Face masks a potential hazard in spreading Covid-19, virologist warns
Masks not worn correctly could increase risk of virus transmission, TCD expert says
As the number of people wearing protective face masks in Ireland soars one of the State’s leading virologists has warned that the equipment may actually be doing more harm than good .
Dr Kim Roberts of the Trinity College virology department told The Irish Times that while there was some evidence suggesting face masks when worn correctly can have “a modest effect” on reducing transmission of Covid-19, “if not worn correctly, masks can pose as a hazard and can potentially increase the risk of transmission of the virus”.
She was speaking as their use proliferated around the world, with some countries changing their advice in recent days to make masks mandatory in certain public spaces.
Last week, the World Health Organisation (WHO) voiced concern that the wearing of medical masks by the general public could exacerbate shortages for health workers on the front lines of the pandemic.
Director-general Tedros Adhanom Ghebreyesus noted that several countries were considering recommendations on masks including Austria, which has made them mandatory for people in supermarkets.
He said “first and foremost medical masks must be prioritised for health workers on the front lines of the response. We are concerned that the mass use of medical masks by the general population could exacerbate the shortage of these specialised masks for the people who need them most.”

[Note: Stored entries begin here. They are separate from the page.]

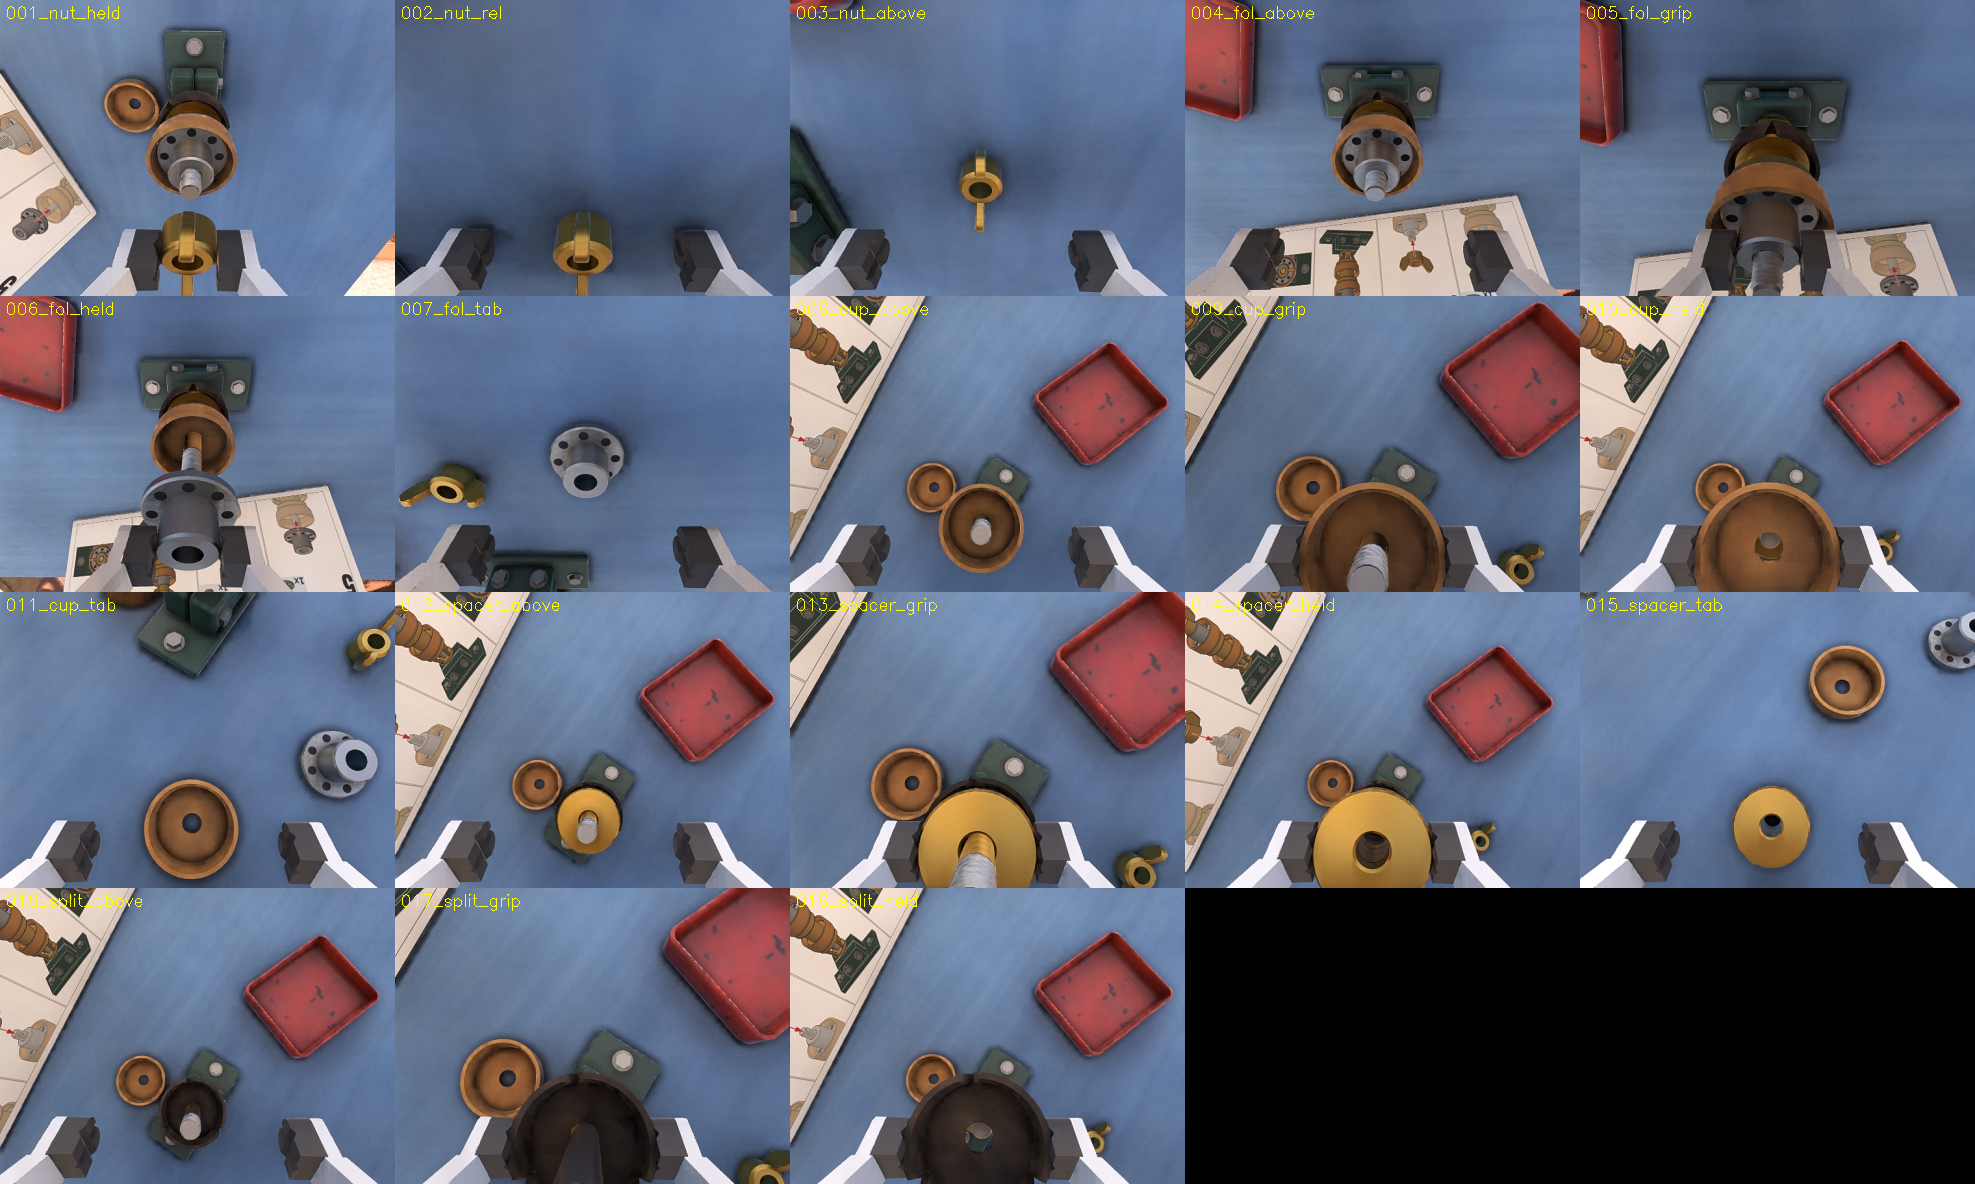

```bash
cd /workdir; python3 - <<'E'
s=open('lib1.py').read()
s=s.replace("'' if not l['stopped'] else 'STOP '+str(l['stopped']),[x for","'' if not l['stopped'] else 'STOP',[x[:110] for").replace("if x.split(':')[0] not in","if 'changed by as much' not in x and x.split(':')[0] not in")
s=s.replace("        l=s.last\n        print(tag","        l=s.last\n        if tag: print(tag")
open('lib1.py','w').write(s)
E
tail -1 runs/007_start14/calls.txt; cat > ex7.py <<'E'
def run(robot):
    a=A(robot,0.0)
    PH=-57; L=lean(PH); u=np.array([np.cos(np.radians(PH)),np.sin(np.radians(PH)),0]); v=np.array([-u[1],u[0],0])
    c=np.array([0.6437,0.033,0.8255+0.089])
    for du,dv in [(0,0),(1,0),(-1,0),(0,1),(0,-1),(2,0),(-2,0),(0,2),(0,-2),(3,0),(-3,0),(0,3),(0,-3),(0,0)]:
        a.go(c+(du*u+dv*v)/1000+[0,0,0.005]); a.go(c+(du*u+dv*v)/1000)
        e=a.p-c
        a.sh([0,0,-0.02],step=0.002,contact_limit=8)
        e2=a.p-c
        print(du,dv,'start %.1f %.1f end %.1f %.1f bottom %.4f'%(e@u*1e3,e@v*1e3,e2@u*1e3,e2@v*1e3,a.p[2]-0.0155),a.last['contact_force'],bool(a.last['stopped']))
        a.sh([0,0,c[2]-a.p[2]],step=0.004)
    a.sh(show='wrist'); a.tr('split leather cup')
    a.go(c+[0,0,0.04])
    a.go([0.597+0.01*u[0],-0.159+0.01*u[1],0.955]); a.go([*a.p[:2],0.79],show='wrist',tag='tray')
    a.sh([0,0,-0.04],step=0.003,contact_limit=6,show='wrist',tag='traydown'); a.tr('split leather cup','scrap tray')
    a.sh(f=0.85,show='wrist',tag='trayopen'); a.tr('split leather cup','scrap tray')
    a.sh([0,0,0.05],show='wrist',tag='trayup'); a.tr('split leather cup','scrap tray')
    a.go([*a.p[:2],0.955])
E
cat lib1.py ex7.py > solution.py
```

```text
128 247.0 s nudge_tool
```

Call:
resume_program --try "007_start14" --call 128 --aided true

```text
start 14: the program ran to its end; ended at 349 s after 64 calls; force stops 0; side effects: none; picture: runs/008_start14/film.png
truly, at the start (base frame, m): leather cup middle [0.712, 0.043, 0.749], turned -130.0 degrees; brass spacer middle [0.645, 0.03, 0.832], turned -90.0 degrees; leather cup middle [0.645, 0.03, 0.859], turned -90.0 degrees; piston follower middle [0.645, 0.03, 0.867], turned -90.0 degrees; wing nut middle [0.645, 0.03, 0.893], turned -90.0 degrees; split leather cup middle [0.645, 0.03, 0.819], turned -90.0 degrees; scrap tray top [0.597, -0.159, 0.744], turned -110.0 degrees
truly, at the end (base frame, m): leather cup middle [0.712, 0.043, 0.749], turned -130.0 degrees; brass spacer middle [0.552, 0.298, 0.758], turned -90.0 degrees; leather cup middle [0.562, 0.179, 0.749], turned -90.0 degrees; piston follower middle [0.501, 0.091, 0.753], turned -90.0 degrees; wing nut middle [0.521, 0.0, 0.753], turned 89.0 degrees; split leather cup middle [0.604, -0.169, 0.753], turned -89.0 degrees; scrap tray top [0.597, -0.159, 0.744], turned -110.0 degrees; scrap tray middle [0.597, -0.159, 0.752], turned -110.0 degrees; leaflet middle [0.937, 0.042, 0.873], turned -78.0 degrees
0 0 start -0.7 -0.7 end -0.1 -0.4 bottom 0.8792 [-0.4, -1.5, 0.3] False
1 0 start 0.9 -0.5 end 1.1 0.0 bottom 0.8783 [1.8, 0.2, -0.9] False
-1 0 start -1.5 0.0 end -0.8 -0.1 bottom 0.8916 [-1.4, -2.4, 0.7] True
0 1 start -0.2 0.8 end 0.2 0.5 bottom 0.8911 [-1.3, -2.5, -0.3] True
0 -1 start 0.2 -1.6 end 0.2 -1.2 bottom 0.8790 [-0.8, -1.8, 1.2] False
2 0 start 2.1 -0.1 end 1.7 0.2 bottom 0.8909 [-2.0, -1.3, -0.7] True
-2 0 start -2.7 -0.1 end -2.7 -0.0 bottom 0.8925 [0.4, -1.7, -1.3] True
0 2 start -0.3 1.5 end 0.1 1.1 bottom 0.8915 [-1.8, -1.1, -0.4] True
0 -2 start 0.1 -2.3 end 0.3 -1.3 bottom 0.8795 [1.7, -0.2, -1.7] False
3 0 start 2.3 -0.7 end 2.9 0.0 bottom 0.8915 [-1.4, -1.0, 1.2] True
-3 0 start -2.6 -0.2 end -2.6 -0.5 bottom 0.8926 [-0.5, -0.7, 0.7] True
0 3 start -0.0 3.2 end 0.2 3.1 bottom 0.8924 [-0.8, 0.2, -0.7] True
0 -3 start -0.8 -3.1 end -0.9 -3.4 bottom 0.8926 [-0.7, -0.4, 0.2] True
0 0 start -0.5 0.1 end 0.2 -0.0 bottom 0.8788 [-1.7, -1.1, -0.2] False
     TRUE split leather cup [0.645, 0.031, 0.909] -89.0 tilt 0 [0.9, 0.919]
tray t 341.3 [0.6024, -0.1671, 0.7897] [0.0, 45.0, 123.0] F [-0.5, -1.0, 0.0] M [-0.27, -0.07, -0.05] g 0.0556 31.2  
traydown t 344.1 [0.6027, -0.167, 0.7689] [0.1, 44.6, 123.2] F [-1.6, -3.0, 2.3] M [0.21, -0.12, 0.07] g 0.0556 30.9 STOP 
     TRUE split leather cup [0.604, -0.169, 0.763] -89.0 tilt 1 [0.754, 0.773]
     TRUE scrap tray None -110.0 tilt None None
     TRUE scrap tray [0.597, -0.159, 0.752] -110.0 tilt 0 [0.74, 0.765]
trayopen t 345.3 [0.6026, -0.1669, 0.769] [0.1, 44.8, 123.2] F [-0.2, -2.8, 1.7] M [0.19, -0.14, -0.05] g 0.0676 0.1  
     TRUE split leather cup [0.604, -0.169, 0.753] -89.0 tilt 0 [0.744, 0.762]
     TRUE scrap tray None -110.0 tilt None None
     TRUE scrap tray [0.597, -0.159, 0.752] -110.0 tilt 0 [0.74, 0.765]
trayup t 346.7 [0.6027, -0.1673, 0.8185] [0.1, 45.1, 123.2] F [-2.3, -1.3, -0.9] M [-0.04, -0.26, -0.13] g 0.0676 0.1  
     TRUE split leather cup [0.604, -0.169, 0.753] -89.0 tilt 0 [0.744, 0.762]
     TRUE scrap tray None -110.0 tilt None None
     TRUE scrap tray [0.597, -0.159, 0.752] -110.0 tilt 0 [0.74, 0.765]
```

His comments about supply were echoed by Dr Roberts, who also said it was important people understood the limitations of face masks and how they may give a false sense of security to some people.
She stressed the need to follow clear guidelines when wearing them. Once a mask is on “you don’t want to touch it at all because you have to assume that there may be virus on your hands,” she said,
She also pointed out that wearing a mask “can increase the number of times you touch your face so that increases the risk of potential transmission”.
She highlighted the dangers of people removing masks so they could talk, eat or smoke before reattaching them. And said there were serious issues with people using them for longer than intended. “The masks usually have a usable lifespan of four to six hours, after which they must be disposed of.”
Among the measures she said people would have to follow if wearing masks to lessen the risk of virus transmission was to make sure hands were washed properly before putting the mask on. They would have to be attached in a way that was comfortable “so you are not touching it or adjusting it”.
When the mask is taken off, it must be disposed of carefully, after which the user would have to wash their hands again.
She stressed that masks giving people a false sense of security was one of her main concerns. “They can be of benefit but we have to make sure they are being used on top of other measures such as hand washing, social distancing and staying at home.”